Opinion

As Mickey flirts with Garden Grove …

DOES DISNEY really have any ideas about bringing development to Garden Grove? (Flickr/William Showbridge).

Forgive me while I daydream for a bit ….

Disney, finally dissatisfied with Anaheim’s newfound resistance to being a company town, decides to aim the expansion of its expanding resort plans down Harbor Boulevard into Garden Grove, and further.

Considering the more cooperative spirit to be found in Garden Grove, and the interesting possibilities inherent in the OC Streetcar, the descendents of Mickey Mouse and Walt Disney embark on a new destination.

It uses its influence with the County of Orange and the Orange County Transit Authority to extend the OCStreetcar line – now planned to connect central Santa Ana to Garden Grove at Harbor Boulevard – all the way up Harbor to Chapman Avenue in the Big Strawberry, just a few hundred yards south of the Anaheim city limits.

In the meantime, it acquires the large Target store site at Chapman and Harbor for two more hotels – the same two currently planned for Anaheim, but not yet built.

The streetcar now connects from Santa Ana sufficiently far north to make much of Harbor Boulevard considerably more valuable.

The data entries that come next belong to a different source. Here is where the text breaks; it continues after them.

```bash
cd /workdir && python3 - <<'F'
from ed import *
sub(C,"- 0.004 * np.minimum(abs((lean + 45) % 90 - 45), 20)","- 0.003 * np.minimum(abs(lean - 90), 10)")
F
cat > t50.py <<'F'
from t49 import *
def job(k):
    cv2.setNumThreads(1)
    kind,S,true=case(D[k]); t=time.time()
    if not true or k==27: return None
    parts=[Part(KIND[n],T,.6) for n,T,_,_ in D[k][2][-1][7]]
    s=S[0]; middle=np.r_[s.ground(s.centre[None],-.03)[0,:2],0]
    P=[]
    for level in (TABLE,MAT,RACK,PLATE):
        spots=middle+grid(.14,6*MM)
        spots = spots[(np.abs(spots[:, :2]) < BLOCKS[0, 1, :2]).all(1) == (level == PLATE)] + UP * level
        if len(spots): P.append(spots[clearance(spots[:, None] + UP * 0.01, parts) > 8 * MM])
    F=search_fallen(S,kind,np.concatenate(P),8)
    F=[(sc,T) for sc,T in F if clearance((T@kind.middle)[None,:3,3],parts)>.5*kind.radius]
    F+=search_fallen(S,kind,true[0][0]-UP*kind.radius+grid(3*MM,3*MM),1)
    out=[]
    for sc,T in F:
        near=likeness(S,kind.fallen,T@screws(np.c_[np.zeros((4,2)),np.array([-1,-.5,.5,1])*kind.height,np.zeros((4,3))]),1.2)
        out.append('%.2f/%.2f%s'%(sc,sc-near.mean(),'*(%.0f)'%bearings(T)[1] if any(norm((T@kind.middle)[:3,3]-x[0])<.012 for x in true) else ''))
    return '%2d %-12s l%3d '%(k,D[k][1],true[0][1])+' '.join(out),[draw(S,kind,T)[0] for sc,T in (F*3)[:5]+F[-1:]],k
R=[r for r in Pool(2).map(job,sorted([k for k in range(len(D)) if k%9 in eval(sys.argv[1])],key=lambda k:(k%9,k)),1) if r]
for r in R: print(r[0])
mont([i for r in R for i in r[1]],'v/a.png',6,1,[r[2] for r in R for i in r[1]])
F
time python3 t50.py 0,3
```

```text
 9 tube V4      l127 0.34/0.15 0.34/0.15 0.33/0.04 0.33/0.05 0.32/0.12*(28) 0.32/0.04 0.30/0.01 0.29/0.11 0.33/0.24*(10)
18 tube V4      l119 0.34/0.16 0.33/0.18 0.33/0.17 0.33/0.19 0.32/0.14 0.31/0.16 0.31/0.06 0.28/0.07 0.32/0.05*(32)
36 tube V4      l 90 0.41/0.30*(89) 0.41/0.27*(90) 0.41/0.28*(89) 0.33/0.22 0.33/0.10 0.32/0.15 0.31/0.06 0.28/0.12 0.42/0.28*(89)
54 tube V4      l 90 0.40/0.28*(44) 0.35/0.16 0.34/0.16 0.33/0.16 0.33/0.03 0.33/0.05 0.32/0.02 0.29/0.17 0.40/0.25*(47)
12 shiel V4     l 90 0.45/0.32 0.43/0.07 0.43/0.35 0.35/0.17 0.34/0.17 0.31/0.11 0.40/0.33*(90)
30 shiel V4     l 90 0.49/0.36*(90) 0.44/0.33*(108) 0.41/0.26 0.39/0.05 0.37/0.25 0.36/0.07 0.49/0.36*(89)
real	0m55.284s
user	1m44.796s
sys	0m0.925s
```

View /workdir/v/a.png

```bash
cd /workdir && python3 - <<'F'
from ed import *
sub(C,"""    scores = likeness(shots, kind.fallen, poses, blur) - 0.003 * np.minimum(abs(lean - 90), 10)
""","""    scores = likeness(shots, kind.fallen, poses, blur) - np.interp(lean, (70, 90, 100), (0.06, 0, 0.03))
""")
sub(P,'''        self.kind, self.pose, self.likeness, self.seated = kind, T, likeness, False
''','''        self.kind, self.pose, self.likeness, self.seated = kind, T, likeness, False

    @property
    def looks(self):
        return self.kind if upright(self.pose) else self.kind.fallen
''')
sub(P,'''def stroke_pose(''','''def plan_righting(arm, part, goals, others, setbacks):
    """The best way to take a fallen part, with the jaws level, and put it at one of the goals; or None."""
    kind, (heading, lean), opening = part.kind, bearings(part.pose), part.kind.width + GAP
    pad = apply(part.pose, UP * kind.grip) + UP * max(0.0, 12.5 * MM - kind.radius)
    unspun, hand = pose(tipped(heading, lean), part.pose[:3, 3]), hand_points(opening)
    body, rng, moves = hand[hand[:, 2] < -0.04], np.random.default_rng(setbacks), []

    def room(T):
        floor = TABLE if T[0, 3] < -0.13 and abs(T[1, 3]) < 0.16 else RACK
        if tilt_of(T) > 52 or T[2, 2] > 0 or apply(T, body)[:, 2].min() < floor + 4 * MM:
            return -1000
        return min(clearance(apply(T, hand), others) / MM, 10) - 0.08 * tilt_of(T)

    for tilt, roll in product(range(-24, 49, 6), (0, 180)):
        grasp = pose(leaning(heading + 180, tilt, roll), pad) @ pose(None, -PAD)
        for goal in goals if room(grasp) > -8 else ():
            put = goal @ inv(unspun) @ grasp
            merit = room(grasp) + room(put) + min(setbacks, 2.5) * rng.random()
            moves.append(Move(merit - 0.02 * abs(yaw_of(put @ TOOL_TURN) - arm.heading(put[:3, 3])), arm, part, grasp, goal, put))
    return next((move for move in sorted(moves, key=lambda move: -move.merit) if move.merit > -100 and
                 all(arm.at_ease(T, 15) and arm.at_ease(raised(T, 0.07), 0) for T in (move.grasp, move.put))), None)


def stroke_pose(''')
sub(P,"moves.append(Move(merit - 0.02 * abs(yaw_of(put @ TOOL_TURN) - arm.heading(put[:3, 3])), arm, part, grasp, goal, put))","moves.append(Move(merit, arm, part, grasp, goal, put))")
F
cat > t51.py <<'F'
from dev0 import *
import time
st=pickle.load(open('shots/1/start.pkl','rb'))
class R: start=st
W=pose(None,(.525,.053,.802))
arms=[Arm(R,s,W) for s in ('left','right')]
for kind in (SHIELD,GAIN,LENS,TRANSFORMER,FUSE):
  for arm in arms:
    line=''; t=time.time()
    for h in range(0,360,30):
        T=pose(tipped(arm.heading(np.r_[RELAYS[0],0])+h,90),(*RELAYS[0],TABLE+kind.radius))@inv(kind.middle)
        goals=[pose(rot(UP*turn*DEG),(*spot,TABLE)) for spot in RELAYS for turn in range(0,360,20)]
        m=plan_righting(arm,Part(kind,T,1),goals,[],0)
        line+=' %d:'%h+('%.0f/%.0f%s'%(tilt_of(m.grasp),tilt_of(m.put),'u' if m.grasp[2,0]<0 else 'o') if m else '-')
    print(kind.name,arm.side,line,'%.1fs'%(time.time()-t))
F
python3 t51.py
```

Some cheesy properties now utilized for used car sales and other marginal uses and such are snapped up by the Mouse and are transformed into a glittering urban pathway for entertainment and lodging.

But the big prize is even, well, bigger. Garden Grove owns (within Santa Ana city limits) the 100-acre Willowick Golf Course site on Fifth Avenue, which just happens now to have a station stop of the streetcar. Those two cities are now joined by Disney in an effort to find a higher, better use for allllll that open land right in the middle of Orange County.

Anaheim, stung by this turn of events, decides to drop its previous objections to a streetcar, and in a few years there’s a modern transit system that swooshes residents, tourists and shoppers from the OC’s new Oz (my name for the old golf course site) all the way to D-land, the Convention Center, Angel Stadium and more.

Prosperity reigns and The Big Strawberry is right smack dab in the middle of it.

OK, give me a second for my breathing to return to normal and me to reality …

By now, many of you have heard about the friction between Disney and Anaheim, and the suggestion that maybe the House The Mouse Built might be interested in taking its new business to Garden Grove.

It’s tough to know whether that’s a real possibility or just smoke to use as leverage in getting what it wants from our sister north of Katella. There are several bones of contention here, most principally the streetcar issue and the proposal to impose an $18 minimum wage for hotel (and certain other) workers.

For me, there’s an interesting moral conundrum at work. It’s the hotel workers who are pushing for the wage hike, and I have been a long-time union guy nearly all of my working life. I have been known to sing “Look for the Union Label” in the shower.

On the other hand, considering how Anaheim has sort of looked down on GG for half-a-century, and how Disney (which also owns ABC and ESPN, etc.) has – what’s the technical term? – Almost All The Money In the World – and that some of that might flow our way, well, you know . . .

It reminds me of the remark by radio personality Fibber McGee, who once said, “Politically I have my own ideas, but financially I’m non-partisan.”

Do I really want to beat the drum for labeling Garden Grove as the city with cut-rate wages? Do I really think this daydream might come true? Do we believe too much or too little?

Hard to say, but almost nothing has gotten me day-dreaming like this, this much, since the Mickey Mouse Club was in black and white.

Jim Tortolano’s Retorts appears every other week, usually on Wednesday. Full disclosure: Jim worked at D-land 1973-74 and was represented by the hotel workers union.